The Top 5 Do’s and Don’ts of a Formal Dinner:

Written by Carley February 20, 2017

Good food and better friends- nothing to wine about here

Good food and better friends- nothing to wine about here

Iowa crew takes on formal dinner

Iowa crew takes on formal dinner

Cheers to our first formal dinner

Cheers to our first formal dinner

FullSizeRender (2)

Good food and better friends- nothing to wine about here
Iowa crew takes on formal dinner
Cheers to our first formal dinner
FullSizeRender (2)

So last week we were given a quiz over formal dinner etiquette followed by a seminar to review the subject. Going in, I felt pretty confident on my dinner etiquette… I mean I knew how to drink tea with my pinky up, so I was basically super proper, right? Yeah…unfortunately not. After getting a solid 25/35 wrong on the quiz, I reconsidered the possibility of being born in a barn. I also reconsidered going to this formal dinner that I convinced myself I wouldn’t last any longer than 5 minutes at. So let me share 5 do’s and don’ts of a formal dinner so you’re not that person who gets kicked out of a formal dinner. (For the record I lasted the entire 2 and a half hour duration of the dinner.)

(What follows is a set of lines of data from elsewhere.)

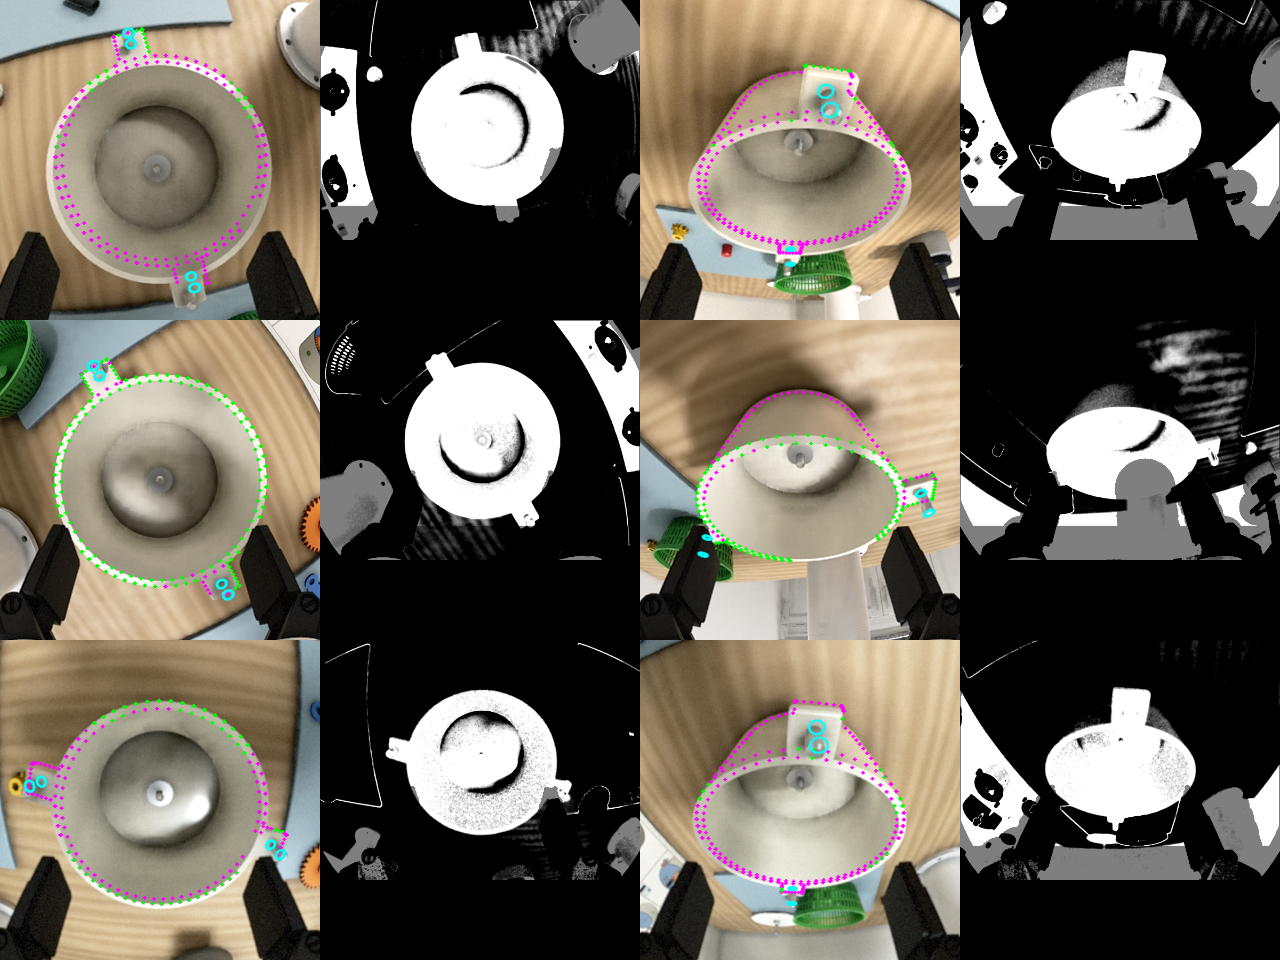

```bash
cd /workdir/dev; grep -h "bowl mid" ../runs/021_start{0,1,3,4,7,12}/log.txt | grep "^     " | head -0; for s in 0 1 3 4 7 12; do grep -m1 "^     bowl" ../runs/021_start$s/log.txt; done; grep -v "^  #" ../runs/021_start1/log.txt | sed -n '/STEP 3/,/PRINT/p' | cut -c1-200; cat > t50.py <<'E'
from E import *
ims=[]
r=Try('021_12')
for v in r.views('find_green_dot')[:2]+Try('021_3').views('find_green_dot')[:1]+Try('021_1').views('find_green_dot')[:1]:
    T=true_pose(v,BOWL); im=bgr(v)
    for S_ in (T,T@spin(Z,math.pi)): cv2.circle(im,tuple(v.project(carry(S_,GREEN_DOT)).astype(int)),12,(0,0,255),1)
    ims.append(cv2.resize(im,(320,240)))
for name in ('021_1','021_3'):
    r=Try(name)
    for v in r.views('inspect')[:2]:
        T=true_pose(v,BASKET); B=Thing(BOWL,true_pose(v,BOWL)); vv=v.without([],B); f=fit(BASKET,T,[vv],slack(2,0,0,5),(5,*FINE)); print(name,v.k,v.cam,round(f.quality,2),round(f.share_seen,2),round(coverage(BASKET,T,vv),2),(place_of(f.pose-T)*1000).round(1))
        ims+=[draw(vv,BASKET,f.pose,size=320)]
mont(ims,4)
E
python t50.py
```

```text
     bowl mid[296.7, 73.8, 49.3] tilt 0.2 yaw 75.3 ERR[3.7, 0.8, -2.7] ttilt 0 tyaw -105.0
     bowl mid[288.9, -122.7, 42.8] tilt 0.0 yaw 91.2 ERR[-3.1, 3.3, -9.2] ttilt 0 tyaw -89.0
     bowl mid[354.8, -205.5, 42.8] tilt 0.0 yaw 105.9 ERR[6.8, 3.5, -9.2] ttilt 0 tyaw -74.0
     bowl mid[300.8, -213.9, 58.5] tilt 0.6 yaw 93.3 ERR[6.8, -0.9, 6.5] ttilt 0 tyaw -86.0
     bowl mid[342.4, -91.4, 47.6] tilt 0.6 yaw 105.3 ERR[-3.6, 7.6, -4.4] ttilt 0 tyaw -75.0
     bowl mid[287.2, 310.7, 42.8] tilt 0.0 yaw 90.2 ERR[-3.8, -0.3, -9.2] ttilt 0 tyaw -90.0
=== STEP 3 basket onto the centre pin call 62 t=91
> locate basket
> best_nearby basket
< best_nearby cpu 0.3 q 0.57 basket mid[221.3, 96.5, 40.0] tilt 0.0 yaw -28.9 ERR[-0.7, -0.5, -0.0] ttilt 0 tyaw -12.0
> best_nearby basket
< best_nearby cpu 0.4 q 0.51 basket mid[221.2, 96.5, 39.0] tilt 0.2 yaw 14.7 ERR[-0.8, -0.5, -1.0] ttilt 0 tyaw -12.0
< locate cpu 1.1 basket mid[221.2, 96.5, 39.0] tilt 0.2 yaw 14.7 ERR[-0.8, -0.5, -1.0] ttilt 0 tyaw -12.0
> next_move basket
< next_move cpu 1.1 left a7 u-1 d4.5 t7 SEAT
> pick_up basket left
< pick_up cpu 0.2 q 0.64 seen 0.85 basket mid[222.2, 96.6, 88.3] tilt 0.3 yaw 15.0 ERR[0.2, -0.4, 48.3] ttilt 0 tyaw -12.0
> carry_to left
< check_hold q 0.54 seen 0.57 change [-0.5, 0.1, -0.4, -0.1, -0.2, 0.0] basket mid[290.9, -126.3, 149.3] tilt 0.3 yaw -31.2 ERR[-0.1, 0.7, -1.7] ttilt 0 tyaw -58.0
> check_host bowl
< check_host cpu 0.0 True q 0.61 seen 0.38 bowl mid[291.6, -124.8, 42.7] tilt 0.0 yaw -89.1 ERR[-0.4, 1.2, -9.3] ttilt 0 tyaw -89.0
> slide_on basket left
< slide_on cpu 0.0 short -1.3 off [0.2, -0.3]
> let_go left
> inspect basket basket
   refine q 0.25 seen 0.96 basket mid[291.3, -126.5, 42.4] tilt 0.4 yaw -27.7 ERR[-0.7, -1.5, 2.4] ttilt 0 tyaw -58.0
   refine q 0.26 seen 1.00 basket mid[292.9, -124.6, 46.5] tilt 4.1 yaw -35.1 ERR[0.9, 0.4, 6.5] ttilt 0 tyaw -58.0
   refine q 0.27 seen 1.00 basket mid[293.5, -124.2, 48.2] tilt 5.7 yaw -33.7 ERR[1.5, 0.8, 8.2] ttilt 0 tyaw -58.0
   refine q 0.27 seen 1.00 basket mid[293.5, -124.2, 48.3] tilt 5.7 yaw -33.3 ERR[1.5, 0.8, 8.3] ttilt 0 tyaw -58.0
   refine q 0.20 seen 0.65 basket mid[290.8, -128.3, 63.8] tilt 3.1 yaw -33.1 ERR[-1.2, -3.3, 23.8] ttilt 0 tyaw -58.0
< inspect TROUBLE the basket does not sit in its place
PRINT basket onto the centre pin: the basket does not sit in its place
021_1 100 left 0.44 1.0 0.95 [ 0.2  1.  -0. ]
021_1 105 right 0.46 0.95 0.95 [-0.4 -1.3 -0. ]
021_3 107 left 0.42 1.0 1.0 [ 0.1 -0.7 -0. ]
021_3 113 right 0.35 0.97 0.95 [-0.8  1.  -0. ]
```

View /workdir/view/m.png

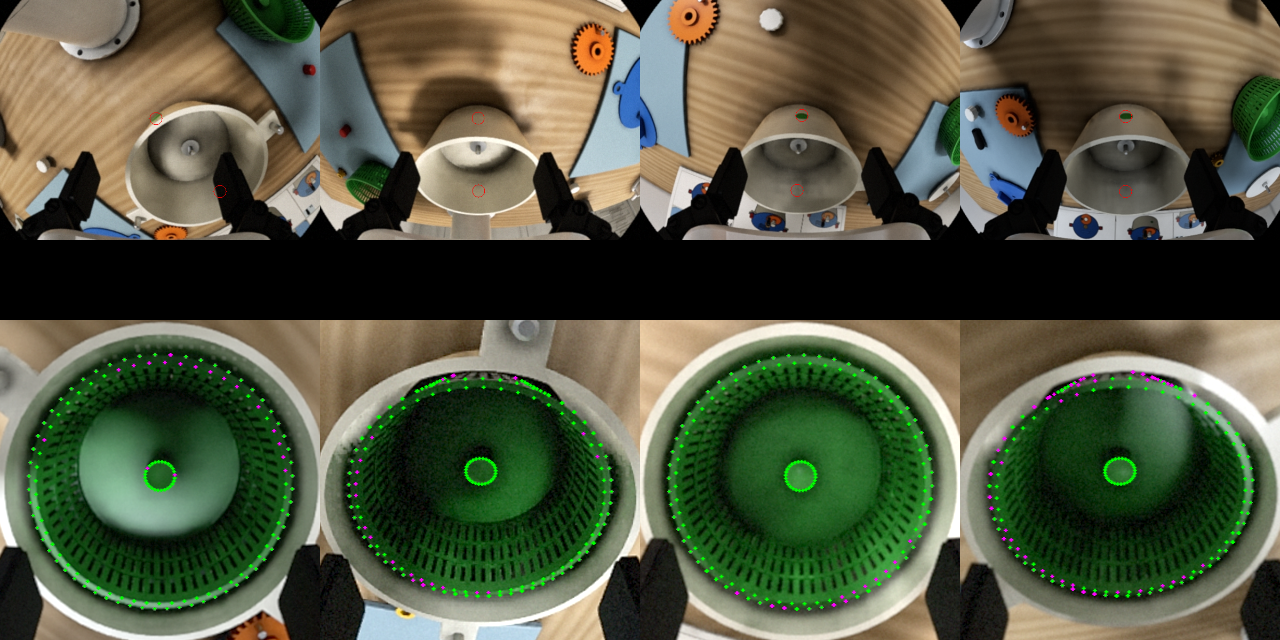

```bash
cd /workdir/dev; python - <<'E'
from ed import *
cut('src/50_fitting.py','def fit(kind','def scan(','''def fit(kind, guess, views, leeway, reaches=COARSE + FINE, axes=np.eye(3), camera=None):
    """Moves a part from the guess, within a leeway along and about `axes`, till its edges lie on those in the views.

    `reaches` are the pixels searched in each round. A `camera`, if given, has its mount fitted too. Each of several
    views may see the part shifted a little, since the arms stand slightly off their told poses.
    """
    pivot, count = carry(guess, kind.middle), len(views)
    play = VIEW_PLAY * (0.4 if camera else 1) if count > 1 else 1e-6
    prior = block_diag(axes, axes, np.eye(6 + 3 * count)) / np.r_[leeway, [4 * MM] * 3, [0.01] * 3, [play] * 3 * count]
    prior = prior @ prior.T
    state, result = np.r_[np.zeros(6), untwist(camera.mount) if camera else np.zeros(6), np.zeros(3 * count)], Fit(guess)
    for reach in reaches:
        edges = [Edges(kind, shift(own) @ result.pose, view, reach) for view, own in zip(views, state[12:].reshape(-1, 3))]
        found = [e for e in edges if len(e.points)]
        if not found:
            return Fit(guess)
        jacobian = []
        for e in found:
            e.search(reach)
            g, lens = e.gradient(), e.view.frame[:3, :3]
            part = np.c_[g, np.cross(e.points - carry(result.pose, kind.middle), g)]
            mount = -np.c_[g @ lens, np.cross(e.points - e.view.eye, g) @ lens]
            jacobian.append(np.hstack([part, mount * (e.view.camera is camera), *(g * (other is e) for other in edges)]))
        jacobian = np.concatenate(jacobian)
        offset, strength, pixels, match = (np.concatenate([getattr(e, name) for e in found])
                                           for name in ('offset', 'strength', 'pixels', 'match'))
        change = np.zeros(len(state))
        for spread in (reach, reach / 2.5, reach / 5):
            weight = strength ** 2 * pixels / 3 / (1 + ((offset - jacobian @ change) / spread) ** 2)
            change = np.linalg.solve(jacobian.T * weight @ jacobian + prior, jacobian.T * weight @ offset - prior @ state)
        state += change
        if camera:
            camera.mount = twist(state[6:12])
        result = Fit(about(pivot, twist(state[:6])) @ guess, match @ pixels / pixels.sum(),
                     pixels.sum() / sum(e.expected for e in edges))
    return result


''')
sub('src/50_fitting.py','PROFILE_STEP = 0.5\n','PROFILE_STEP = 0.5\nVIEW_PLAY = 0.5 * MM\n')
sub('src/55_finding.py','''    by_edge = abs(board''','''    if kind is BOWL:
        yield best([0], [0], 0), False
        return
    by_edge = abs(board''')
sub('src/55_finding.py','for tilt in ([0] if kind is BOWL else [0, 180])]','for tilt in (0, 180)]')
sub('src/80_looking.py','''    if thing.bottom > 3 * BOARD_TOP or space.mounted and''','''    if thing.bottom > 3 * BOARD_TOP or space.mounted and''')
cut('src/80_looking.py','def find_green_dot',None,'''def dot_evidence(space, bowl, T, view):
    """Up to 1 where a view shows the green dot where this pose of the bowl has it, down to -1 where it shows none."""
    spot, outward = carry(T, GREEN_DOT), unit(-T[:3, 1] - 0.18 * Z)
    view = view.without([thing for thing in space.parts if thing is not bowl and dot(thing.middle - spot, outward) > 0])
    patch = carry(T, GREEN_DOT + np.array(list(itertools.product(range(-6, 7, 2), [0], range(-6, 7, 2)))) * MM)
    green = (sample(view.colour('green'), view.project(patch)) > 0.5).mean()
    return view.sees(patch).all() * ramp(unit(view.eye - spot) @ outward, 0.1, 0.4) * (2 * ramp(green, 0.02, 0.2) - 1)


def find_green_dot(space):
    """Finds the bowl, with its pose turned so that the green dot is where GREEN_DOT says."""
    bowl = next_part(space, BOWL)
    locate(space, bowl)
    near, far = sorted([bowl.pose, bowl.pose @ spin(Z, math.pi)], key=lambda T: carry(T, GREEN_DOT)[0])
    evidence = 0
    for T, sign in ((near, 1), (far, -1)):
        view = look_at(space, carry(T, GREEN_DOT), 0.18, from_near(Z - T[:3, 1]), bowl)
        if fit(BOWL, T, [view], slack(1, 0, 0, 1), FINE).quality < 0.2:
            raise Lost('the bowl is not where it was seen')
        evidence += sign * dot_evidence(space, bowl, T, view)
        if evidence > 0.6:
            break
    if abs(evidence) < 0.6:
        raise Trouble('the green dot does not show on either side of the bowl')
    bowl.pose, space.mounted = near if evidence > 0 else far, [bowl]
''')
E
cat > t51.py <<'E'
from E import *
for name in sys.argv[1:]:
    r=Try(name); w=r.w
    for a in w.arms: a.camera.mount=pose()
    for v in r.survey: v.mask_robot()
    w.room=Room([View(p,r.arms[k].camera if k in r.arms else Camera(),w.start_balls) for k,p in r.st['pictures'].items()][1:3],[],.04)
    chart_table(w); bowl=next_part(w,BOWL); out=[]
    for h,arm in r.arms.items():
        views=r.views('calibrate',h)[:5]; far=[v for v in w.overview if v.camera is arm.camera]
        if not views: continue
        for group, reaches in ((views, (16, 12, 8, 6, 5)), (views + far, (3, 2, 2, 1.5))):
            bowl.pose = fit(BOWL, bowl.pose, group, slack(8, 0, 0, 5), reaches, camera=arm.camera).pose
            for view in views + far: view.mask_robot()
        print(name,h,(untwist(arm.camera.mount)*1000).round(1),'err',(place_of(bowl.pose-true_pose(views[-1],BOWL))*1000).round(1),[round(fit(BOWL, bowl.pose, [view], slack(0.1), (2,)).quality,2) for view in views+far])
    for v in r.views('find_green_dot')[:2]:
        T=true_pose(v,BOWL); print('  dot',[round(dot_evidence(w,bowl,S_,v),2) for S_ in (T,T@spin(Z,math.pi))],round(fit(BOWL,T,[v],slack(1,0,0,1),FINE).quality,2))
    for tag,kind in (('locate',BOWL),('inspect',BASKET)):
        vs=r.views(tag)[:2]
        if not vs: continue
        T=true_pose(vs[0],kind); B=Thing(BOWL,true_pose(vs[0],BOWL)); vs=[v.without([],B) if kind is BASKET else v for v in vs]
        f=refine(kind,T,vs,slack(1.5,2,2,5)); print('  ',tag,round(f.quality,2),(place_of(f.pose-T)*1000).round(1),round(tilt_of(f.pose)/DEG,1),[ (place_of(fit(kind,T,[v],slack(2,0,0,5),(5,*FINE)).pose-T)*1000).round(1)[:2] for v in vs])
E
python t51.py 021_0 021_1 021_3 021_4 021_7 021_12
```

1. DO NOT LEAVE WITH YOUR NAPKIN ON THE TABLE.
So despite what I’ve done my entire life, you are in fact not supposed to leave everything on your plate/ the table. Apparently this is the quickest way to tell your servers you will not be returning (worded in the nicest way possible). Instead, if you’re trying to tell them how much you enjoyed your meal, you should neatly fold your napkin and return it to the chair in which you were seated.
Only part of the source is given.